In the second place, the digital image correlation technique (DIC) was used to obtain the strain field in the surface material during quasi-static tensile test. The upper surface layer of the specimen was speckled using randomly distributed black and white spray paints to increase contrast and a camera was used to acquire images during testing. Results revealed that the strain distribution around the hole is able to predict the crack initiation and progression in the external plies of the CFRP laminate, establishing a work-load limit for the life in service of the material. This information can be useful to avoid the catastrophic failure of a structure.

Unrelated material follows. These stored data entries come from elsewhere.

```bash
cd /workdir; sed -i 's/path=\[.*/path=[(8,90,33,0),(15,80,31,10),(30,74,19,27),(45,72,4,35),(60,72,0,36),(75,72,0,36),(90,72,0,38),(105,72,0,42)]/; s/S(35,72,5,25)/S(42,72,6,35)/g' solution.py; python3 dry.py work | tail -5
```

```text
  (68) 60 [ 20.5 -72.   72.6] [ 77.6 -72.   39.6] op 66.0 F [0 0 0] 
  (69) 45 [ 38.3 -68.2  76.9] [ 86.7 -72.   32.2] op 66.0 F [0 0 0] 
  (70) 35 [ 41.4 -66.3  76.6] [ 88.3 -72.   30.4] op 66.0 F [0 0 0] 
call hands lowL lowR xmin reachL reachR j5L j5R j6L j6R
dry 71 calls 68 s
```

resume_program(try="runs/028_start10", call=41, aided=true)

Finally, the experimental quasi-static tests were numerically simulated using the finite element method. Failure was implemented using Hashin criterion, which differentiates between matrix and fiber failure modes. Results showed good agreement between the numerical and DIC results. The model was also used to predict the damage sequence in the thick laminate. It was observed that, initially, damage starts to propagate from the hole to the free edge of the specimen in terms of matrix cracking and delamination bounded by ±45 plies. Finally, the catastrophic failure occurs with a high dispersion matrix crack damage in the 90° plies.